Dohmke’s perspective is not just philosophical; it is grounded in the realities he observes at GitHub, a platform with more than 100 million developers and a front-row seat to the changing dynamics of software creation. He points to the way AI tools like Copilot are already being adopted by programmers around the world—not as replacements for human effort, but as powerful amplifiers of it. In organizations that have embraced these tools, productivity is soaring, code quality is improving, and engineers are freed from the tedium of boilerplate tasks to focus on higher-level design and problem-solving.
There is, of course, an undercurrent of unease beneath this narrative of progress. For every engineer who eagerly integrates Copilot into their workflow, there is another who wonders whether their core skill set is being devalued. The question is not just economic—Will there be enough jobs for human programmers?—but existential: What does it mean to be a software engineer when machines can code?
Dohmke’s answer is both reassuring and demanding. The future, he argues, will always have a place for humans who can see the bigger picture, empathize with users, and inject ethical considerations into the digital tools that shape our world. AI, for all its impressive capabilities, remains a tool—one that needs guidance, oversight, and, crucially, vision. The best engineers, therefore, will be those who can harness AI’s power to expand their own capacity for innovation.
The implications extend far beyond individual careers. As AI tools become more sophisticated, the barrier to entry for software development will inevitably lower. This democratization of coding has the potential to unlock creativity in millions who previously lacked the training or confidence to participate. It also promises to accelerate the pace of technological change, with all the opportunities—and risks—that entails.
For educational institutions, the challenge is clear. Curricula that focus solely on traditional coding skills may find themselves increasingly out of step with industry needs. Instead, there is growing recognition of the importance of teaching students not just how to code, but how to think, question, and collaborate—both with other humans and with intelligent machines.

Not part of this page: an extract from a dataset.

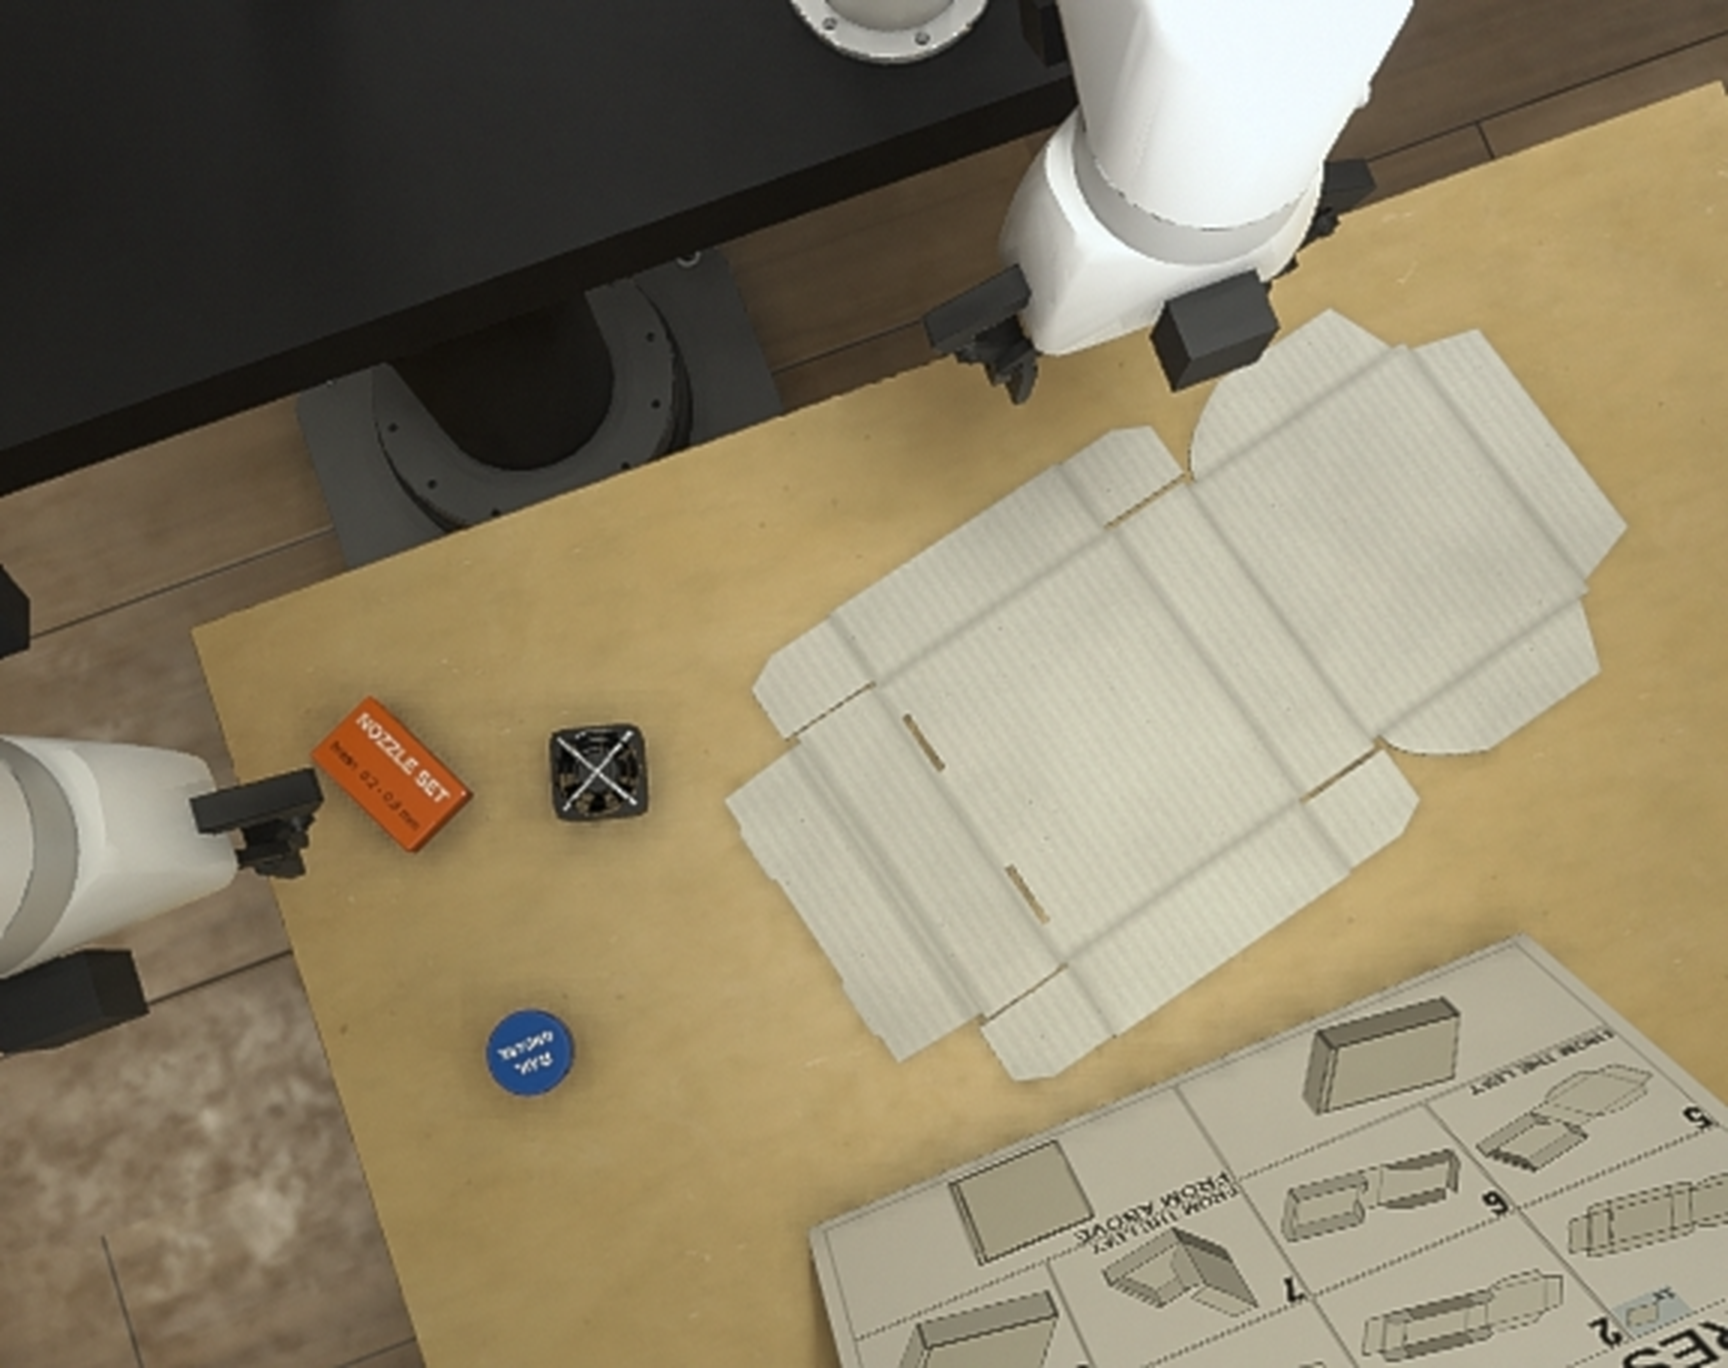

For tech companies, the stakes are even higher. Those that succeed in fostering a culture of curiosity and adaptability will thrive in the AI era. Those that cling to old paradigms risk being overtaken by nimbler competitors who can leverage AI not just as a tool, but as a catalyst for reinvention.
In the end, Dohmke’s advice for software engineers is a call to arms for anyone navigating the uncertainties of an AI-driven future. The winners will not be the fastest typists or the most prolific coders, but those who can imagine new possibilities, articulate compelling questions, and orchestrate the talents of both people and machines. The age of AI has arrived. To flourish in it, engineers—and the institutions that train and employ them—must embrace not just new technologies, but new ways of thinking. The coding revolution, it seems, is only just beginning.